Обитатели «Боровичков» любили спускаться на лодках вниз по течению. Там, примерно в двух километрах, Синяя впадала в Дон. Место слияния двух рек было похоже на огромное озеро. Берега украшал смешанный бор. Все вокруг дышало, жило, нарождалось и исчезало без малейшего напряжения и крика. Яркие, солнечные краски незаметно переходили в тень. Тень была прозрачной, она трепетала вместе с листвой, уходила со взглядом в глубину бора и, возвращаясь оттуда, не соперничала со светом, а просто и мягко уступала ему. Тень таяла так, словно была частью света, а не его антиподом. Тишина, точнее, не надрывность окружающего мира в звуках, его нерезкость движений учила слушать и созерцать. Треснет ли где сучок, зашумит речная осока, плеснет волна, все это звучало мудрее и глубже простых человеческих слов. Природа учила человека смотреть и видеть.

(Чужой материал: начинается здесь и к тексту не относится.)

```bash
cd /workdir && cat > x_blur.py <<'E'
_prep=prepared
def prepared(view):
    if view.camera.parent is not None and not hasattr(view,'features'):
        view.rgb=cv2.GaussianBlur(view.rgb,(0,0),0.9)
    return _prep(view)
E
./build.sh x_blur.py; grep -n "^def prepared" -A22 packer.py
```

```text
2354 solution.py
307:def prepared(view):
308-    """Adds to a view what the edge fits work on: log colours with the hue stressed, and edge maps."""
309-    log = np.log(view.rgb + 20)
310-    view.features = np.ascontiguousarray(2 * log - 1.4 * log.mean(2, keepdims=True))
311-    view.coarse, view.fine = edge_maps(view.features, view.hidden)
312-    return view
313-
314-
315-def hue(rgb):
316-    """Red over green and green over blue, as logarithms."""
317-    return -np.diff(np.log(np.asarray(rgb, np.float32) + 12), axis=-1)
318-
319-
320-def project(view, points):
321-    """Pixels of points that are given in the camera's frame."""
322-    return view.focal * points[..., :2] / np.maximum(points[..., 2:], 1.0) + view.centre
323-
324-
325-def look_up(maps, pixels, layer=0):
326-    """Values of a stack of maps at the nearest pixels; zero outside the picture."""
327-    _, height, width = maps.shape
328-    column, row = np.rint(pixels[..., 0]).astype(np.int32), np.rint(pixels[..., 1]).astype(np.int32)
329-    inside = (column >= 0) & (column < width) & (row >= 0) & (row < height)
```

Толстяки осматривали свои огромные животы и только сейчас, вдруг придя в искренний ужас, давали себе страшную клятву избавиться от лишнего веса. Неженатые мужчины за тридцать вспоминали свое первое «свидание» с Эразмом и грустно улыбались. Они начинали подумывать о том, что неплохо было бы отдохнуть здесь вместе с красавицей-женой и парочкой очаровательных карапузиков.
Природа делала свое дело. Она успокаивала, но не расслабляла, она звала, но ее зов не был похож на крикливый политический лозунг. Природа заставляла думать, но мысли, рожденные ей, не были судорожными, пронзительными и злыми. Тихая и светлая мудрость свыше вдруг оказывалась сильнее привычных человеческих желаний и чувств.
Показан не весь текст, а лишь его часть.